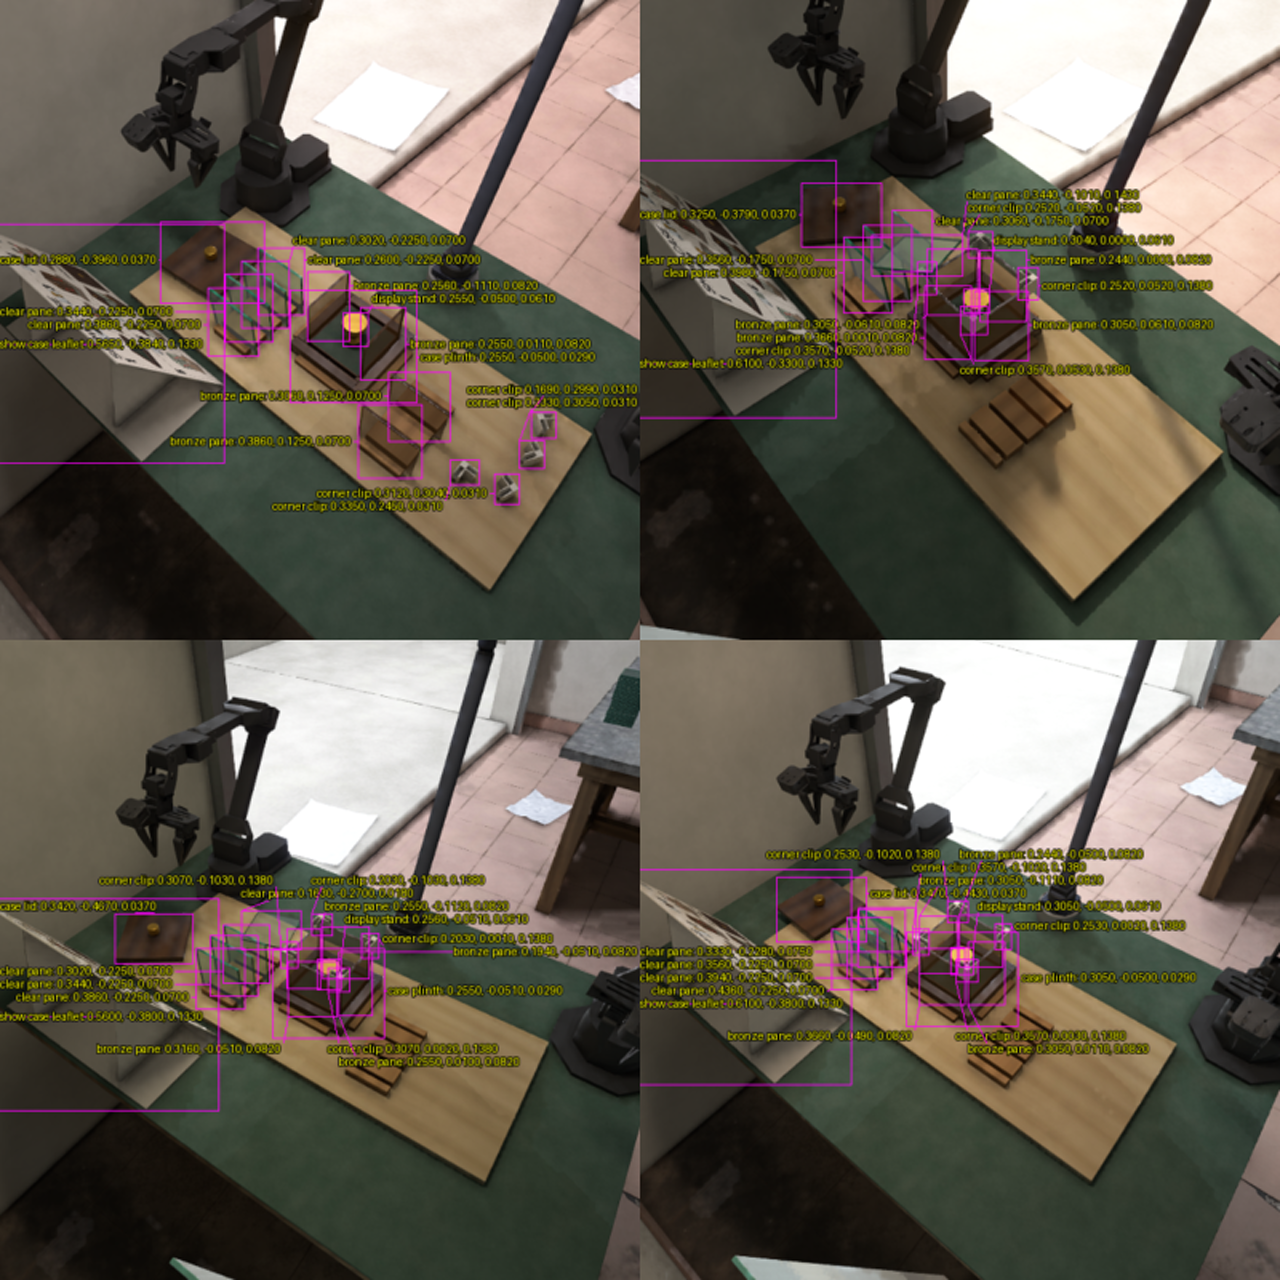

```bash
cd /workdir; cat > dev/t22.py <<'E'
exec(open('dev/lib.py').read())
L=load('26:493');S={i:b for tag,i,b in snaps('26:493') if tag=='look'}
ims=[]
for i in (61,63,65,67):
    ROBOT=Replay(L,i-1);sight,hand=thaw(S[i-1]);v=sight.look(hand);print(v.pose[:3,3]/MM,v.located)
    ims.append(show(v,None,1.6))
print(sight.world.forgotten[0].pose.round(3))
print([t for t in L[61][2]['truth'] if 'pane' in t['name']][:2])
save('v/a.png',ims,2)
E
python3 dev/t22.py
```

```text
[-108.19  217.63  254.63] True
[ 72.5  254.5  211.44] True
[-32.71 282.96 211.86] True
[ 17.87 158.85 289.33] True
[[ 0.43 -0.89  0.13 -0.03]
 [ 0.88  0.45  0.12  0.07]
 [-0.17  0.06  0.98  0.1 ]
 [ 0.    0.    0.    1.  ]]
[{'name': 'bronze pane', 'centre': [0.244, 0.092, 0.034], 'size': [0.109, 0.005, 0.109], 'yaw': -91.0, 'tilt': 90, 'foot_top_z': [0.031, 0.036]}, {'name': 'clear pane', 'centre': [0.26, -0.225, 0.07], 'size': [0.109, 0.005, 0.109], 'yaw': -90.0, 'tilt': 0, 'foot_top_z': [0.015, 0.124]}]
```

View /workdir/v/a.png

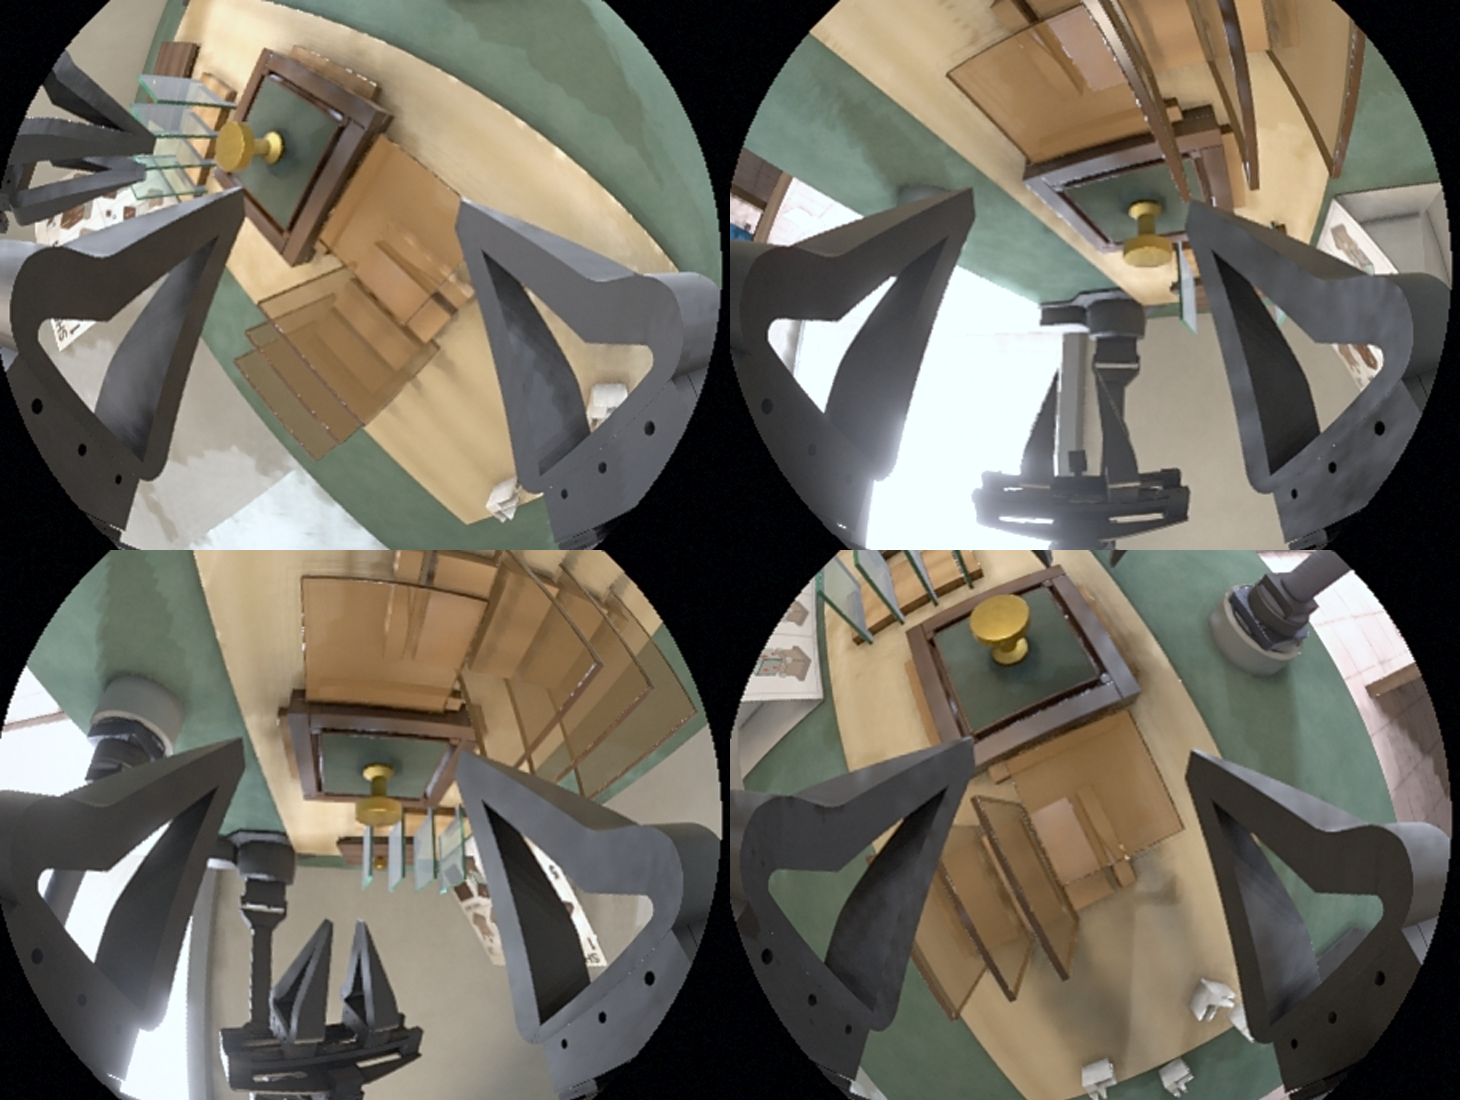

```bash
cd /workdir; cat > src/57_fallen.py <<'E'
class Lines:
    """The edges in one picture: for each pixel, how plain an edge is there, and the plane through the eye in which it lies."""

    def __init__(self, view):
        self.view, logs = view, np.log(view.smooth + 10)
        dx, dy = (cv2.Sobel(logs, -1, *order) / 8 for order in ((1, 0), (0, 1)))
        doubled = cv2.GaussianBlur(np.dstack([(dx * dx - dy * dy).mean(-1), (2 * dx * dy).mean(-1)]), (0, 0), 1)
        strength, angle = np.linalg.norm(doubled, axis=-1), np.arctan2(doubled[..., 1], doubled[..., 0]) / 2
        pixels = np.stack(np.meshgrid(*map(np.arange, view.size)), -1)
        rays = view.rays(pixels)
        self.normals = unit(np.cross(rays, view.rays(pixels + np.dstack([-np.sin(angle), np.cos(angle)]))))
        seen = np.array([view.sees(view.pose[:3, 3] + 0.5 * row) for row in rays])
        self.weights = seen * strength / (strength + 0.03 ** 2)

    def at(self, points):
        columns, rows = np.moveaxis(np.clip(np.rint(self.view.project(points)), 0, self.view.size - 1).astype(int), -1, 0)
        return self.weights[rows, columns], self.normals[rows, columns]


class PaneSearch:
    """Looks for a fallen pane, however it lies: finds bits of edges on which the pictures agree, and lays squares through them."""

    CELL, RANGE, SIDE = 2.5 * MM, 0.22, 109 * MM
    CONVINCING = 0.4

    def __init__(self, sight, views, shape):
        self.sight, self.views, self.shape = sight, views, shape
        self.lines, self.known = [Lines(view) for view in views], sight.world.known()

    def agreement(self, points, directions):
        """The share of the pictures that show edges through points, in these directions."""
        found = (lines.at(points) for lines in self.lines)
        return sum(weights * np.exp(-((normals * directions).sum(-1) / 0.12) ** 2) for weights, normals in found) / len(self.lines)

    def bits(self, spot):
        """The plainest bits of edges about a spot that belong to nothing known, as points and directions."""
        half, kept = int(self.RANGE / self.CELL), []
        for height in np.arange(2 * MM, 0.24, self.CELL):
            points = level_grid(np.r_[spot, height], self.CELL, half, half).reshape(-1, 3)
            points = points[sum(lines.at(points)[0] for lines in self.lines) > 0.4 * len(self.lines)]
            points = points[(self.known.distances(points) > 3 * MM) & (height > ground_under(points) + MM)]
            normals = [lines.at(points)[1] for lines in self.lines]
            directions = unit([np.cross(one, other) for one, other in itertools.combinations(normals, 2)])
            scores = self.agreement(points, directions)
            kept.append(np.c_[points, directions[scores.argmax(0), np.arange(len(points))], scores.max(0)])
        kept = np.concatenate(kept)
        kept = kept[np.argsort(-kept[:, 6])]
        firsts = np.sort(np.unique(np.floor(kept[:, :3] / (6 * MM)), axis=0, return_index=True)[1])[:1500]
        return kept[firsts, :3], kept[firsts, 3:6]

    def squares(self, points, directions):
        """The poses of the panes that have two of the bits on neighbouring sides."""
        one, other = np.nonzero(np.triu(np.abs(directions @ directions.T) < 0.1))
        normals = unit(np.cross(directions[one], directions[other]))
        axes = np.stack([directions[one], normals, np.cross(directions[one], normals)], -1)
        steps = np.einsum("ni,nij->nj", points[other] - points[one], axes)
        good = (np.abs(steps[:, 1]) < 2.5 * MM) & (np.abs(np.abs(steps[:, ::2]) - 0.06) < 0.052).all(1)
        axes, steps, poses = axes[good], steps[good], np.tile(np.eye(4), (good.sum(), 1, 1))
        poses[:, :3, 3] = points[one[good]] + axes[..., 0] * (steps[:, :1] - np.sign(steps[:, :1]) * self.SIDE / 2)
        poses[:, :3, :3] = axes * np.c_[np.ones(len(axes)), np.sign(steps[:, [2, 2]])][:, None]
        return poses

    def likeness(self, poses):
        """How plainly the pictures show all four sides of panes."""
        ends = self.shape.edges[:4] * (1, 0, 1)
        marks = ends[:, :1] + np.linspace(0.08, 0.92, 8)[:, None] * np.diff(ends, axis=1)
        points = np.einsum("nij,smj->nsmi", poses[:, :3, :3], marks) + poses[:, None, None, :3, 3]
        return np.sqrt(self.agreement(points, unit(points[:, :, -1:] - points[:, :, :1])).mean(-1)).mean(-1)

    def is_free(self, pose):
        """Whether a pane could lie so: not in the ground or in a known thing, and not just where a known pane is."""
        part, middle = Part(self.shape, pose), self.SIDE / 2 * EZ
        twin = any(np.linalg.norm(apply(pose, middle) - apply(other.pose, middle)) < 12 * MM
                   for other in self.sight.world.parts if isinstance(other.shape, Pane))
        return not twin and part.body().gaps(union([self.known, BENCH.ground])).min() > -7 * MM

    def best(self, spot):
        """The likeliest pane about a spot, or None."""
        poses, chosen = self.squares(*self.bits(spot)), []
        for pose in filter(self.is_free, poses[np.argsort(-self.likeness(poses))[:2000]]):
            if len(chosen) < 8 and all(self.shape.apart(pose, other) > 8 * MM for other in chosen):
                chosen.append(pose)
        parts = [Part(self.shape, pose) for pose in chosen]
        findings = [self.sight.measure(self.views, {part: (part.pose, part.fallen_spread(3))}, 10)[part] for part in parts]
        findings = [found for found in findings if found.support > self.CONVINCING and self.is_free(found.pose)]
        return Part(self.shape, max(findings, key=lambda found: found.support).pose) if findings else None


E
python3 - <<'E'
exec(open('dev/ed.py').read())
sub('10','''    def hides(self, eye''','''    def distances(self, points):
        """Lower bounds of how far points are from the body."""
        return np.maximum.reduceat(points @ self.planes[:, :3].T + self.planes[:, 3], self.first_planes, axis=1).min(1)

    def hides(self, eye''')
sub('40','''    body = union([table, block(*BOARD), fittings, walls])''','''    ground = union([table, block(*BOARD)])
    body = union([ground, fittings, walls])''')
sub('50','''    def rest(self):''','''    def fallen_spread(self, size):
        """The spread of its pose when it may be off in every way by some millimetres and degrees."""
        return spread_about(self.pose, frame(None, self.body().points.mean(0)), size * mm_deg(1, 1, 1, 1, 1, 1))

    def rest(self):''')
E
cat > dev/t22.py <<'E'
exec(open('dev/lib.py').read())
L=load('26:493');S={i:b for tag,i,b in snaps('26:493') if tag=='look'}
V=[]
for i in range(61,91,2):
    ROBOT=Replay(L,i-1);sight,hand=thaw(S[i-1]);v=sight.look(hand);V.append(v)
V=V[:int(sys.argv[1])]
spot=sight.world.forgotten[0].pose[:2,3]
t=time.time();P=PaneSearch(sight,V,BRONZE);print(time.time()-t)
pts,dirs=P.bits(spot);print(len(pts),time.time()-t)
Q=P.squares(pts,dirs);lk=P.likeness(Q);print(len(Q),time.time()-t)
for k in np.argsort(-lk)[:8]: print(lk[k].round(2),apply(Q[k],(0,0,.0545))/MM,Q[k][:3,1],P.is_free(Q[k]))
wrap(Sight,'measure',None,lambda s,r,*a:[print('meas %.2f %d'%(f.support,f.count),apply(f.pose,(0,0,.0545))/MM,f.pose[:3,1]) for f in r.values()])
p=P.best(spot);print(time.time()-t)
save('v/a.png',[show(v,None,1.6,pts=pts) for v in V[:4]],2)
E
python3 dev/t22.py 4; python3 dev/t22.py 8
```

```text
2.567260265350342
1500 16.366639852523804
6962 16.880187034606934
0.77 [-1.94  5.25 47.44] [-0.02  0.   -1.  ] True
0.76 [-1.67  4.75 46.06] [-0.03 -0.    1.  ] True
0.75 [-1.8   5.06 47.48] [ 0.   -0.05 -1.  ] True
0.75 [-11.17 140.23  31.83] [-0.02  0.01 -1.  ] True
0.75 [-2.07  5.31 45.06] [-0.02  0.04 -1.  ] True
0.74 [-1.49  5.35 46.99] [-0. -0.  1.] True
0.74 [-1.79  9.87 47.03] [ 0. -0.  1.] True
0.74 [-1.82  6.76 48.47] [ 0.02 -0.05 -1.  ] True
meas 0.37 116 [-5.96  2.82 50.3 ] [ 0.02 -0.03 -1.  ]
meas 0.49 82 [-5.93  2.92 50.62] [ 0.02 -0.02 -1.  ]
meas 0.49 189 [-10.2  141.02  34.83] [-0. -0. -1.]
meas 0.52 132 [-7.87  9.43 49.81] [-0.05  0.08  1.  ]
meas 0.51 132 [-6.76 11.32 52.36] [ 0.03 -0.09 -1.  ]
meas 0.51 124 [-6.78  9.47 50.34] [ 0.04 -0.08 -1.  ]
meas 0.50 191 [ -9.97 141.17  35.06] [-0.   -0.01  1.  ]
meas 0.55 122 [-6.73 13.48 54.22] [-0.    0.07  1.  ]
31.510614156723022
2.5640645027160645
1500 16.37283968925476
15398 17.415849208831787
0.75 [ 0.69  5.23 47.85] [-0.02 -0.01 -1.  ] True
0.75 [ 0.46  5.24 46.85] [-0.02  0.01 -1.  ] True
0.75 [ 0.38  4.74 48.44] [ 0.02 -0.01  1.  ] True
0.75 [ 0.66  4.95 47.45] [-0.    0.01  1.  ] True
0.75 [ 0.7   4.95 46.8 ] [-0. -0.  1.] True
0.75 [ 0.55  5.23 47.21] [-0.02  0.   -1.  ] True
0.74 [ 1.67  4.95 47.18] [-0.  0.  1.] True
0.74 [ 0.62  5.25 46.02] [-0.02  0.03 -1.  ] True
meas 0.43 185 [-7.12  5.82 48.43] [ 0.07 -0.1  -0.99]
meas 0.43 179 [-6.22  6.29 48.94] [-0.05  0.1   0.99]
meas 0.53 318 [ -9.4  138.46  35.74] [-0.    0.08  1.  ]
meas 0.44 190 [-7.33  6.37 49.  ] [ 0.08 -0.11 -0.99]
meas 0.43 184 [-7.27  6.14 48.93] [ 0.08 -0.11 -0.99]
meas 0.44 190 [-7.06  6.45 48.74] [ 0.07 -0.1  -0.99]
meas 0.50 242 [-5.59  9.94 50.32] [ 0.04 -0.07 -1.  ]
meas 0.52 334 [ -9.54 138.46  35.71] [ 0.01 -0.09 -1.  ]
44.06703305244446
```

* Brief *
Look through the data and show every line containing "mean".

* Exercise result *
        doubled = cv2.GaussianBlur(np.dstack([(dx * dx - dy * dy).mean(-1), (2 * dx * dy).mean(-1)]), (0, 0), 1)
        return np.sqrt(self.agreement(points, unit(points[:, :, -1:] - points[:, :, :1])).mean(-1)).mean(-1)
        return spread_about(self.pose, frame(None, self.body().points.mean(0)), size * mm_deg(1, 1, 1, 1, 1, 1))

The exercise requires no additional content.